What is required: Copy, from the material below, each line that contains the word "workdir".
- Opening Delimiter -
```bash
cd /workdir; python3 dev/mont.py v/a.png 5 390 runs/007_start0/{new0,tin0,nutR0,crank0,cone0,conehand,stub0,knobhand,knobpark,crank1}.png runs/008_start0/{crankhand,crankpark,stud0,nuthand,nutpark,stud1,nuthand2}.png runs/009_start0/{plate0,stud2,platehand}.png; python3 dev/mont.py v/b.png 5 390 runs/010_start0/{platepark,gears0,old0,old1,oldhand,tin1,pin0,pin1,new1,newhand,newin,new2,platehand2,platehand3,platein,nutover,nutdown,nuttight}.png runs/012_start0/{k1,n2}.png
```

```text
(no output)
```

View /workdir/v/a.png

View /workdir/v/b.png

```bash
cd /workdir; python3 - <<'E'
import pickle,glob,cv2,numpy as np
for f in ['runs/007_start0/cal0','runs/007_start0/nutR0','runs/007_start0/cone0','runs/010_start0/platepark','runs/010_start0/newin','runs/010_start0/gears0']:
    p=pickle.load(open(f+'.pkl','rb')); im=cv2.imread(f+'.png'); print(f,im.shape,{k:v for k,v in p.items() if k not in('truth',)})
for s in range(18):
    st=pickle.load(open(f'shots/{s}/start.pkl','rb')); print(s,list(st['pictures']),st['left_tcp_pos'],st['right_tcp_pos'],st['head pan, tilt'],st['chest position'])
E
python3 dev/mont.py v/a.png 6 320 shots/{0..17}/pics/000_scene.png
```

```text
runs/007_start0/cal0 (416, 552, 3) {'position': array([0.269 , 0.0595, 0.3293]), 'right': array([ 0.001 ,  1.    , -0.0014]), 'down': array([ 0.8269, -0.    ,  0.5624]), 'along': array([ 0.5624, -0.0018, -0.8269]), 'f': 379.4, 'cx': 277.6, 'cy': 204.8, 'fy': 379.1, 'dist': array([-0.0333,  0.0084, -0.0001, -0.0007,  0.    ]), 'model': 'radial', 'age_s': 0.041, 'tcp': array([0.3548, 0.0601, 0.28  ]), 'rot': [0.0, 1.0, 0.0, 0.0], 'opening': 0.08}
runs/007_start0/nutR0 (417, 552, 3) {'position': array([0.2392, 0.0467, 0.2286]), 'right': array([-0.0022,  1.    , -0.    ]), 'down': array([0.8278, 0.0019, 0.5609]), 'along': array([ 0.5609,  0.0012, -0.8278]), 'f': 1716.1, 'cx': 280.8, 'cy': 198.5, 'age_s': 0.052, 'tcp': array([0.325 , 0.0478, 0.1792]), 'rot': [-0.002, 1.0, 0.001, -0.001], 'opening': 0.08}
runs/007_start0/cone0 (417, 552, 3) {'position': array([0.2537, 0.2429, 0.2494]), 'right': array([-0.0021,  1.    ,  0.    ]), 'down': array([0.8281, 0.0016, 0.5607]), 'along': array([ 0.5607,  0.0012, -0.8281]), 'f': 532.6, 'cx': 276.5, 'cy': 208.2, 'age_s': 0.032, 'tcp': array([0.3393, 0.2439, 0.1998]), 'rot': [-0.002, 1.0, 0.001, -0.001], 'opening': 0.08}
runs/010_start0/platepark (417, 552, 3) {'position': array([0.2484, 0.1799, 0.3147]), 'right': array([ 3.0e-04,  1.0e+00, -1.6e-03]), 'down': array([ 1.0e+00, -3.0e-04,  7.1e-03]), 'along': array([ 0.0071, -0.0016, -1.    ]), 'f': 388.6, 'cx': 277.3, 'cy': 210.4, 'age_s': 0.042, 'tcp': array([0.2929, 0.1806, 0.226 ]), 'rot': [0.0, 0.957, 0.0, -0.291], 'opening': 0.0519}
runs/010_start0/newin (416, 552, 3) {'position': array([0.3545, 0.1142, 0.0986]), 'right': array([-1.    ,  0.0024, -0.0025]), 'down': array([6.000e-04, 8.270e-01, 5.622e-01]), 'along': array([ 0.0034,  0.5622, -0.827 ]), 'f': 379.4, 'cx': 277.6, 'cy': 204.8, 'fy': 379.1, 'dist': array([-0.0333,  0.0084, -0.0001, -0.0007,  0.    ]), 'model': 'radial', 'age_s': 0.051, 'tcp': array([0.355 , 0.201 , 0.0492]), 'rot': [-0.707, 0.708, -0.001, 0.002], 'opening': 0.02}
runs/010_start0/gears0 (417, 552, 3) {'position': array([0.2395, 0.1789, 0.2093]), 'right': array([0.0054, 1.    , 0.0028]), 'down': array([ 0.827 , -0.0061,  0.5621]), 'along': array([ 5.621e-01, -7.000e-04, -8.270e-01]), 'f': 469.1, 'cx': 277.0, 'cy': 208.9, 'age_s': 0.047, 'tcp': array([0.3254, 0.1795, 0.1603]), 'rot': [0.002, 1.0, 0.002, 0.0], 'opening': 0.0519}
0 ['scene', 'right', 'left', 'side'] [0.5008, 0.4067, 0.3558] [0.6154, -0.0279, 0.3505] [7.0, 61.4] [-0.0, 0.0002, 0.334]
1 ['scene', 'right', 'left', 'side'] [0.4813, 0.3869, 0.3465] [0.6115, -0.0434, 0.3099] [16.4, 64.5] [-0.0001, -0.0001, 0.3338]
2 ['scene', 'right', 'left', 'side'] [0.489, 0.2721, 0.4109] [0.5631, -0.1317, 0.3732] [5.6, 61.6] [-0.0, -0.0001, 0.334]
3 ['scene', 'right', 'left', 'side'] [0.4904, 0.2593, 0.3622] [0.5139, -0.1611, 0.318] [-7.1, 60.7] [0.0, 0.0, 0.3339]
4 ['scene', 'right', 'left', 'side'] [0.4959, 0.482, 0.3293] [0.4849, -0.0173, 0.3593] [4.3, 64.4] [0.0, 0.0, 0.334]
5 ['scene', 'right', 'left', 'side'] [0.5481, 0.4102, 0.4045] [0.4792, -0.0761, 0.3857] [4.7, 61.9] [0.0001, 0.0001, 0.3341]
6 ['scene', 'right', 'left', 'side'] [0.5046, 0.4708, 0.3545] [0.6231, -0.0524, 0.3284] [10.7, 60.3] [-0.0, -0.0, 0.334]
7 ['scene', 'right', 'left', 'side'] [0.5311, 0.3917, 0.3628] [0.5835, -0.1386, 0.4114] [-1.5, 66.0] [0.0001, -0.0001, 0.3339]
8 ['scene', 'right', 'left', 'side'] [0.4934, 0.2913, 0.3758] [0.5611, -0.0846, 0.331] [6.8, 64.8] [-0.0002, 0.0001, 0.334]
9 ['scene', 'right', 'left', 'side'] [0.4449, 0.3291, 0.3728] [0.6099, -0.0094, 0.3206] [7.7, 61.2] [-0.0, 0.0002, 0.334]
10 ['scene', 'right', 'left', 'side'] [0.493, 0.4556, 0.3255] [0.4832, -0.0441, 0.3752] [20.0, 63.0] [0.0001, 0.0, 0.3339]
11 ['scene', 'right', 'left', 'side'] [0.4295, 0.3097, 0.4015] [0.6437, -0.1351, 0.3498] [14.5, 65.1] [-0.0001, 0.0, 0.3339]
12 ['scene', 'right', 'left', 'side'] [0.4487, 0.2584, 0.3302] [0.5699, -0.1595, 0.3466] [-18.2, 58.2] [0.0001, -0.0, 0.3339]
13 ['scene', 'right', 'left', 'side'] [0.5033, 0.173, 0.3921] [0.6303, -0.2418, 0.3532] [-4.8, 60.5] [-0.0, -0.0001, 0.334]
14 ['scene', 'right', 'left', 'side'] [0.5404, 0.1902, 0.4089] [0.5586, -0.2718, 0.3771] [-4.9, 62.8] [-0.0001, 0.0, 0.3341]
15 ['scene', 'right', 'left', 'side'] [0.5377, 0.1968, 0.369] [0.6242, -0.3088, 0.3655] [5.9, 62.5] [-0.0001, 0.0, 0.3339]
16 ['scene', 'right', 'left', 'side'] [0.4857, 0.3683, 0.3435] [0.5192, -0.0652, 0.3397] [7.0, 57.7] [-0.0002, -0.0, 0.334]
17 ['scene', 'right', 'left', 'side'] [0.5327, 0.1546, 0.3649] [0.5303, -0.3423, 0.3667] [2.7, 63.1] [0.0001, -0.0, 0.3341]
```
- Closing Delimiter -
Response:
cd /workdir; python3 dev/mont.py v/a.png 5 390 runs/007_start0/{new0,tin0,nutR0,crank0,cone0,conehand,stub0,knobhand,knobpark,crank1}.png runs/008_start0/{crankhand,crankpark,stud0,nuthand,nutpark,stud1,nuthand2}.png runs/009_start0/{plate0,stud2,platehand}.png; python3 dev/mont.py v/b.png 5 390 runs/010_start0/{platepark,gears0,old0,old1,oldhand,tin1,pin0,pin1,new1,newhand,newin,new2,platehand2,platehand3,platein,nutover,nutdown,nuttight}.png runs/012_start0/{k1,n2}.png
View /workdir/v/a.png
View /workdir/v/b.png
cd /workdir; python3 - <<'E'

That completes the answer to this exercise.